Form8K121514



UNITED STATES
SECURITIES AND EXCHANGE COMMISSION
Washington, D.C. 20549

FORM 8-K

CURRENT REPORT
Pursuant to Section 13 or 15(d) of the Securities Exchange Act of 1934

Date of Report (Date of earliest event reported): December 11, 2014

WELLCARE HEALTH PLANS, INC.
(Exact name of registrant as specified in its charter)

 
 
 
 
 
Delaware
 
001-32209
 
47-0937650
(State or other jurisdiction
 
(Commission File Number)
 
(IRS Employer
of incorporation)
 
 
 
Identification No.)

 
8725 Henderson Road, Renaissance One
 
 
 
Tampa, Florida
33634
 
 
(Address of principal executive offices)
(Zip Code)
 

Registrant’s telephone number, including area code: (813) 290-6200

Not Applicable
(Former name or former address, if changed since last report.)

Check the appropriate box below if the Form 8-K filing is intended to simultaneously satisfy the filing obligation of the registrant under any of the following provisions (see General Instruction A.2. below):

¨
Written communications pursuant to Rule 425 under the Securities Act (17 CFR 230.425)
¨
Soliciting material pursuant to Rule 14a-12 under the Exchange Act (17 CFR 240.14a-12)
¨
Pre-commencement communications pursuant to Rule 14d-2(b) under the Exchange Act (17 CFR 240.14d-2(b))
¨
Pre-commencement communications pursuant to Rule 13e-4(c) under the Exchange Act (17 CFR 240.13e-4(c))



Item 5.02
Departure of Directors or Certain Officers; Election of Directors;
Appointment of Certain Officers; Compensatory Arrangements of Certain Officers.

(b) On December 11, 2014, the Board of Directors (the “Board”) of WellCare Health Plans, Inc. (the “Company”) determined that David J. Gallitano, the Company’s Chairman and interim Chief Executive Officer will end his interim role as Chief Executive Officer, effective January 1, 2015. Mr.

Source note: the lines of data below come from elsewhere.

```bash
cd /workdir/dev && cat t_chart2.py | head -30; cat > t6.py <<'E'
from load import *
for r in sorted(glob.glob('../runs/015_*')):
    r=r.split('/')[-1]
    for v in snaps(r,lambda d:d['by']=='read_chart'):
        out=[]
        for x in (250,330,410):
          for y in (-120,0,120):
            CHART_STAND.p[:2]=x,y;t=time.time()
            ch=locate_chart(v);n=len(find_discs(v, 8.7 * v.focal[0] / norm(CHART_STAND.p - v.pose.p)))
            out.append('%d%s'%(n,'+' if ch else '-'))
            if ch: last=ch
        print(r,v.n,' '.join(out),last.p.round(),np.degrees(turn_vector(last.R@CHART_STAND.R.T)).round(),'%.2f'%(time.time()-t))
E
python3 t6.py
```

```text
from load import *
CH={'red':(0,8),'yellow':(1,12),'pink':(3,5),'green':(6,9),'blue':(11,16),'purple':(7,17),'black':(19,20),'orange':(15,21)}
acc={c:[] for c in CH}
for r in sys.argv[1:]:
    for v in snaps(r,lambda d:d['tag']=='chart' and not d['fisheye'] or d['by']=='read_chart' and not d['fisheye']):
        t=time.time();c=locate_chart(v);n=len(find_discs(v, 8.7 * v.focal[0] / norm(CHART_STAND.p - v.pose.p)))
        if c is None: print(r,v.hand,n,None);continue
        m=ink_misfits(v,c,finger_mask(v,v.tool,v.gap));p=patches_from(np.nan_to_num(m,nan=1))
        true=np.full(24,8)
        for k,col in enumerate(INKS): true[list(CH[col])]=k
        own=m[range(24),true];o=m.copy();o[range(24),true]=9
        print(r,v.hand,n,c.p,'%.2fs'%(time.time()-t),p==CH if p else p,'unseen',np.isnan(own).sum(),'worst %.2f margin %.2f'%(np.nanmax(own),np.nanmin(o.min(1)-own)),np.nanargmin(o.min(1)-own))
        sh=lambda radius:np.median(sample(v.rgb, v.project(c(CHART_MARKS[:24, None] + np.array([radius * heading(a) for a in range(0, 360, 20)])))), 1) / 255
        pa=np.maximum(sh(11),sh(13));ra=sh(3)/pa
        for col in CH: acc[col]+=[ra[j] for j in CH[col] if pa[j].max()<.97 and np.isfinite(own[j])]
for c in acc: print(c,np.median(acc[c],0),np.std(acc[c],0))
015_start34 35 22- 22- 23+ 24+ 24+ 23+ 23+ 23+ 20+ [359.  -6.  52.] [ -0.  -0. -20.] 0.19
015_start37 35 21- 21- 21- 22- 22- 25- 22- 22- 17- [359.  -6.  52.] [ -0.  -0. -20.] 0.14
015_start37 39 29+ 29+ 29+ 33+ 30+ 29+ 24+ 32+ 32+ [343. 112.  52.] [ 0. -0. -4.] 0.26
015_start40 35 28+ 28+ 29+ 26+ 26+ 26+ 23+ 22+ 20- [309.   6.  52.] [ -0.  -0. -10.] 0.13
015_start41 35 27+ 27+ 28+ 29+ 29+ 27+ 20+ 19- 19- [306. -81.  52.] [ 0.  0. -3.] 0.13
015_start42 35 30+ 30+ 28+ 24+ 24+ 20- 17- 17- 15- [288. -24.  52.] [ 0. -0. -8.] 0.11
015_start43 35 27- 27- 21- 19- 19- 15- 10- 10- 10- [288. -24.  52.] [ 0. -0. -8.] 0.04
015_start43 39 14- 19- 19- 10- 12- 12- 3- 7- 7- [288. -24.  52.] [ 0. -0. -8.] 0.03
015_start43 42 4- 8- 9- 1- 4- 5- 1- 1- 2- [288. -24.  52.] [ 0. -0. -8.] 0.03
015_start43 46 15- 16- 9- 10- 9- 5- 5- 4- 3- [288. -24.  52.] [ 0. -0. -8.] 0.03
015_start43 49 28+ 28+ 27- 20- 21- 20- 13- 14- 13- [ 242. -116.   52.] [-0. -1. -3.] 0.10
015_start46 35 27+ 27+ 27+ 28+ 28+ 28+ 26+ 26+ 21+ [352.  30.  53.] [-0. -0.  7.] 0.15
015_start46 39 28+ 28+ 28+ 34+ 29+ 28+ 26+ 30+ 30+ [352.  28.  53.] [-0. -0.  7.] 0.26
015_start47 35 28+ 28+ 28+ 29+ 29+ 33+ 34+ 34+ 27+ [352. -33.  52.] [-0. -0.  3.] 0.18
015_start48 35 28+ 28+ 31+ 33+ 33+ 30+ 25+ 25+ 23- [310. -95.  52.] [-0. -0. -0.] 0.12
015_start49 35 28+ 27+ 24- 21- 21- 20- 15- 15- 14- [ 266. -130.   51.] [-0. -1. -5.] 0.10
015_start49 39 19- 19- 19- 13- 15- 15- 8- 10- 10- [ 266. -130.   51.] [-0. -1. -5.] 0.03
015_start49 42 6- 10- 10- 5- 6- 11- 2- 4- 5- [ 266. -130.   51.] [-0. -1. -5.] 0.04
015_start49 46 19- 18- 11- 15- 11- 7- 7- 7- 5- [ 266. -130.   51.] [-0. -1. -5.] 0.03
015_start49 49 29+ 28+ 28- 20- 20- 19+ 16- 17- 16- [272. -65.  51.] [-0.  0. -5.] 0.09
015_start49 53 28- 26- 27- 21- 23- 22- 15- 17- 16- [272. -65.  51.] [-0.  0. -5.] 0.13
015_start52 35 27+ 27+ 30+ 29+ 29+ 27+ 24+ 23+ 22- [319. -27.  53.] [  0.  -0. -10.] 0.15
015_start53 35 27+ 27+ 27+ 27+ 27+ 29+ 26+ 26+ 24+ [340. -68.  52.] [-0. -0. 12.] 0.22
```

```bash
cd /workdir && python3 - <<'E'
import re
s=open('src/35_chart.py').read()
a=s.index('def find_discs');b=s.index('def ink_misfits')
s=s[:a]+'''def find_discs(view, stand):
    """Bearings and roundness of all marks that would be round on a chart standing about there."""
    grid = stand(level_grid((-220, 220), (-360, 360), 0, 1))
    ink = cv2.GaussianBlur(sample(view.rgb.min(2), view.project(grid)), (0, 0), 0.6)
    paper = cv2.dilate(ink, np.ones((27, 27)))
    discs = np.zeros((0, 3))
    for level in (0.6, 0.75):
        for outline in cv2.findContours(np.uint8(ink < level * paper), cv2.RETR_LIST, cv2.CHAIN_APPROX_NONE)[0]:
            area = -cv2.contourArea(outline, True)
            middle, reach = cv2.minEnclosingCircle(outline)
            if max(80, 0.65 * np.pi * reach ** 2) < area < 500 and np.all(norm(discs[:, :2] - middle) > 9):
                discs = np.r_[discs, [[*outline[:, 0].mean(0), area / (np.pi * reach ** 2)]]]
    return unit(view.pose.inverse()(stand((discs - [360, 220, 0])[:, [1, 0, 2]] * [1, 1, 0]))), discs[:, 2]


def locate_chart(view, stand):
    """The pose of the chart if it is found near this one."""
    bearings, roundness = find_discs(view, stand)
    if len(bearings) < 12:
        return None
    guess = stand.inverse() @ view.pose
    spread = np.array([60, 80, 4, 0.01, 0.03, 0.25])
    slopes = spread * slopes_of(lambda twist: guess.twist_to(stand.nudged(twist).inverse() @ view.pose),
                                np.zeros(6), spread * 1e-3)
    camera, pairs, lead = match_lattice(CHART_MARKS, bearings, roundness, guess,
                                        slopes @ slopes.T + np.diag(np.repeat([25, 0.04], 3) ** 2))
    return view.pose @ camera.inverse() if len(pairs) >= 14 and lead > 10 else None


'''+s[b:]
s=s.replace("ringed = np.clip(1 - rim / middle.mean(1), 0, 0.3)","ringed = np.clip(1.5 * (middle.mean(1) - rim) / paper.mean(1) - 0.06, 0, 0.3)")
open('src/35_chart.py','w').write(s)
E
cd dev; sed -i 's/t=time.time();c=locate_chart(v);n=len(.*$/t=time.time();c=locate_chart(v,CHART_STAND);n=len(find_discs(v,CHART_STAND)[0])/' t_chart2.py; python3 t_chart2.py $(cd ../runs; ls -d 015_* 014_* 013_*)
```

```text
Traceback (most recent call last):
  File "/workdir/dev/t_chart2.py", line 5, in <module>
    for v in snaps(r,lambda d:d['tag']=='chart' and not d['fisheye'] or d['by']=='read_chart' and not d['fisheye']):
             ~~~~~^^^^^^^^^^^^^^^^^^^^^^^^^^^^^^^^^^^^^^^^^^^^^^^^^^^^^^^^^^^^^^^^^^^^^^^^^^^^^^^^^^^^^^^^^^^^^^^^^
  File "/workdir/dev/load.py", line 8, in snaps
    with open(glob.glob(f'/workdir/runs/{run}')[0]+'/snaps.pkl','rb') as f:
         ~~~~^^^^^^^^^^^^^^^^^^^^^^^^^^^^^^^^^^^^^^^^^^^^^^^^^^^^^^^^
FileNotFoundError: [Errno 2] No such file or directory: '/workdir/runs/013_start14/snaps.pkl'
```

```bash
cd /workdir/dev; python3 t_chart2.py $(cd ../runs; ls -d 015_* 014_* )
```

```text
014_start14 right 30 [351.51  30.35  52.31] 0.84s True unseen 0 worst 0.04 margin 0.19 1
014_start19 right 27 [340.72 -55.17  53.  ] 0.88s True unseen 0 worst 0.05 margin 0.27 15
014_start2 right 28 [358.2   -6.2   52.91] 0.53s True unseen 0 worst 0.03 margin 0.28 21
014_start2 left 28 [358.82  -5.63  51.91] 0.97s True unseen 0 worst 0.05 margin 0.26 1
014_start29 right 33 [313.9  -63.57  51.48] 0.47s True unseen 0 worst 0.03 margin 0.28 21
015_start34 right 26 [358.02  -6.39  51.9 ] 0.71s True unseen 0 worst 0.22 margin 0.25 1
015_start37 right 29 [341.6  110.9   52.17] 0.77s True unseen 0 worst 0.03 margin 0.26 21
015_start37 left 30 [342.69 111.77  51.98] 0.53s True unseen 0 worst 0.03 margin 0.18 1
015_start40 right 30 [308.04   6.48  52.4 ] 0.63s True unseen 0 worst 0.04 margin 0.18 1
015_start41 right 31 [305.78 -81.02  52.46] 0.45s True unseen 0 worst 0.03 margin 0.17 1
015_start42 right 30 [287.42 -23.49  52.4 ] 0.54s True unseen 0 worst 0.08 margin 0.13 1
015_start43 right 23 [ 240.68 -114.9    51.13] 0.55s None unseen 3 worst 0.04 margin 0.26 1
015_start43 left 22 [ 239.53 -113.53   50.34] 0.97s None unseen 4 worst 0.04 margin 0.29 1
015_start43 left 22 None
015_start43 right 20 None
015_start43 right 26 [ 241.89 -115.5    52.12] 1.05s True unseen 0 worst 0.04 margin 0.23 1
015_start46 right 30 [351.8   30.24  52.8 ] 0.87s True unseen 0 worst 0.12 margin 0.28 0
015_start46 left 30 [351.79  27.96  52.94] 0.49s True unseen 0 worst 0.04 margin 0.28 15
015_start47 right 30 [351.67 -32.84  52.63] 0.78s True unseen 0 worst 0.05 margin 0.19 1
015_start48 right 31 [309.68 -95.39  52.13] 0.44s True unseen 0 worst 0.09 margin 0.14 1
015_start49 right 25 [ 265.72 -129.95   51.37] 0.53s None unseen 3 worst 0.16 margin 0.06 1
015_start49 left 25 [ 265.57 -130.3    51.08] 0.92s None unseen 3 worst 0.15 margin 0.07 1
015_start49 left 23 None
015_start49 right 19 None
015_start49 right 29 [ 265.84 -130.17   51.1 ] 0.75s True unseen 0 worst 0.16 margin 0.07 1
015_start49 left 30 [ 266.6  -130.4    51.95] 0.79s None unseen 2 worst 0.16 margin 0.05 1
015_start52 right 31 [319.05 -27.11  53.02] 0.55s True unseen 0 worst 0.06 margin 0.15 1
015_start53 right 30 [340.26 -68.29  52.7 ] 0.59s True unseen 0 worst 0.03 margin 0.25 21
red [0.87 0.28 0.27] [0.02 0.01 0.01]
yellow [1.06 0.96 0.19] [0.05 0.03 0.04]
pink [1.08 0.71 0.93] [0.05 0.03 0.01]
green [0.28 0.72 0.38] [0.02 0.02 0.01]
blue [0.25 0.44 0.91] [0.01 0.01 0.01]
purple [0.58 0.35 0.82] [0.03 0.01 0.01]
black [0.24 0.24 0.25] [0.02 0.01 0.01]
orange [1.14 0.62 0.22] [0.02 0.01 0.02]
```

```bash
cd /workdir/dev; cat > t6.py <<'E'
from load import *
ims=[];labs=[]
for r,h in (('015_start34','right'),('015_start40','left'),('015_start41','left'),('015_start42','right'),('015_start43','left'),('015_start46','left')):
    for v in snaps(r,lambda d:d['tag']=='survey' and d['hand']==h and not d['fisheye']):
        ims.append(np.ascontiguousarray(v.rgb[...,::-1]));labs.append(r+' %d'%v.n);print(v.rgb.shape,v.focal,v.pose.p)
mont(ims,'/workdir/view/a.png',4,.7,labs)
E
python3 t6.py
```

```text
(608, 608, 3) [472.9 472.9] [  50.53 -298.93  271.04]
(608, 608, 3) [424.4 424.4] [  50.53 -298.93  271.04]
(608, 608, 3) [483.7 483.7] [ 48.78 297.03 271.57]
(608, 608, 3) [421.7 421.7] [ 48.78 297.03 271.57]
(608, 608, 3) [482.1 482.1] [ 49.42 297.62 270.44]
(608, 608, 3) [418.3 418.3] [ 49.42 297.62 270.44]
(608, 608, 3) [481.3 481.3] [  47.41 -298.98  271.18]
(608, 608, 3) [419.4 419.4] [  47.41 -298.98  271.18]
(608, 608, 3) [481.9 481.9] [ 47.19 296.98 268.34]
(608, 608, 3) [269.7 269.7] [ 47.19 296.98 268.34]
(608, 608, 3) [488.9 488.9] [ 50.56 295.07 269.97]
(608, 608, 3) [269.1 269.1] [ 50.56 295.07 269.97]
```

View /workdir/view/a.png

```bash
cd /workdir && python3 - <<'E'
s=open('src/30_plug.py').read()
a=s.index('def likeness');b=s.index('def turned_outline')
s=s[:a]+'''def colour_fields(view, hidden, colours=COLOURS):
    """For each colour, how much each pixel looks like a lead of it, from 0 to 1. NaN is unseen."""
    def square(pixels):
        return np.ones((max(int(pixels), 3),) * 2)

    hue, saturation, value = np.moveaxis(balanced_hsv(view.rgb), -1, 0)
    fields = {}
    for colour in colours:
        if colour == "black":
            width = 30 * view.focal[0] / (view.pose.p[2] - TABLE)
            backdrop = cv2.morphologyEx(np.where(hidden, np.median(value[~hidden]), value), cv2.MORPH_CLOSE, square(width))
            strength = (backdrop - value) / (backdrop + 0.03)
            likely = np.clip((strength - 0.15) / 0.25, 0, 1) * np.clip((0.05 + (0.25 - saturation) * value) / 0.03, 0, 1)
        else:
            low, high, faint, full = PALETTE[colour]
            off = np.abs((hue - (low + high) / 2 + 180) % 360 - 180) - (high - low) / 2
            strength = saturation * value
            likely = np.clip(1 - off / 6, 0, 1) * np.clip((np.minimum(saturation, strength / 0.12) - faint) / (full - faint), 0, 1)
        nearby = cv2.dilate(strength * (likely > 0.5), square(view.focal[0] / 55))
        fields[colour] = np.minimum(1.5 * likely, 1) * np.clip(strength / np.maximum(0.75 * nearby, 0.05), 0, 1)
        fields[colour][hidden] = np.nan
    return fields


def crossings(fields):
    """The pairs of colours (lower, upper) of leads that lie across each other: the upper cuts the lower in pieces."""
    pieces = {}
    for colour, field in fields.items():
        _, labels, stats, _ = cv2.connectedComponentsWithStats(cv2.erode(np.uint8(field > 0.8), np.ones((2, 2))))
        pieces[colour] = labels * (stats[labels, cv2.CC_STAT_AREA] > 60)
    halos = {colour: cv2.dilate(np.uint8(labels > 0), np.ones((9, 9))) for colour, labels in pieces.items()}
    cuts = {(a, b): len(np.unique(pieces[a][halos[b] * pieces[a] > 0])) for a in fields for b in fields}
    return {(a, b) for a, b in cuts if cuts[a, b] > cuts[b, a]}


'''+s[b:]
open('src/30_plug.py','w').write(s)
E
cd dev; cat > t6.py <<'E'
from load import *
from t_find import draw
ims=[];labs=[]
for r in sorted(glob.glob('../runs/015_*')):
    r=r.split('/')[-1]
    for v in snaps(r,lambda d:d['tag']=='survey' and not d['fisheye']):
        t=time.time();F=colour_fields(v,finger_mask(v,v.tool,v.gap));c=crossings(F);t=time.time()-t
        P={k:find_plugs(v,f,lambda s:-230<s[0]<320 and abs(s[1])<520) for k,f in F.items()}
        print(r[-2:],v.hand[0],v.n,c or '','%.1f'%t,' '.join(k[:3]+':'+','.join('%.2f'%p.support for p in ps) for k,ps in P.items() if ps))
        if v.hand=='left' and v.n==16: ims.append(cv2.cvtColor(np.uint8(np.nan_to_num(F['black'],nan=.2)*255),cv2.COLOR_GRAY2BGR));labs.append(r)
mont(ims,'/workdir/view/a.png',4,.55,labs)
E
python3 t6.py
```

Gallitano will continue to serve as the Chairman of the Board.

(c) On December 11, 2014, the Board appointed Kenneth A. Burdick, the Company’s President and Chief Operating Officer, to the role of Chief Executive Officer, effective January 1, 2015. In connection with his promotion, effective January 1, 2015, Mr. Burdick’s salary will be $1,000,000, with a short-term incentive target, expressed as a percentage of his base salary, of 150%, and a long-term incentive target, expressed as a percentage of his base salary, of 500%.

The Compensation Committee of the Board (the “Compensation Committee”) also determined that Mr. Burdick’s annual long-term incentive awards will consist of an award of performance stock units representing half of his long-term incentive target and an award of market stock units representing the other half of his long-term incentive target. The terms and grant date of these awards will be the same as the annual long-term incentive awards of performance stock units and market stock units granted to the Company’s other executive officers at the conclusion of the Company’s annual performance review process, which is expected to be in March 2015.

The Compensation Committee views short-term incentive awards, performance stock unit awards and market stock unit awards as performance-based compensation because payouts are based on the achievement of internal goals in the case of short-term incentive awards and performance stock unit awards and stock price performance in the case of market stock units. Accordingly, all of Mr. Burdick’s incentive compensation is performance-based.

All other terms of Mr. Burdick’s employment remain consistent with the description included in the in the Current Report on Form 8-K filed on January 27, 2014, which 8-K is incorporated herein by reference in its entirety including exhibits, except for Exhibit 99.1 to such report.

(d) On December 11, 2014, the Board elected Mr. Burdick as a director. Because he is an employee of the Company, he is not independent under the New York Stock Exchange listing standards. Mr. Burdick will not receive any additional compensation in connection with his service as a director. Mr. Burdick has not been, and is not expected to be, appointed to any committees at this time.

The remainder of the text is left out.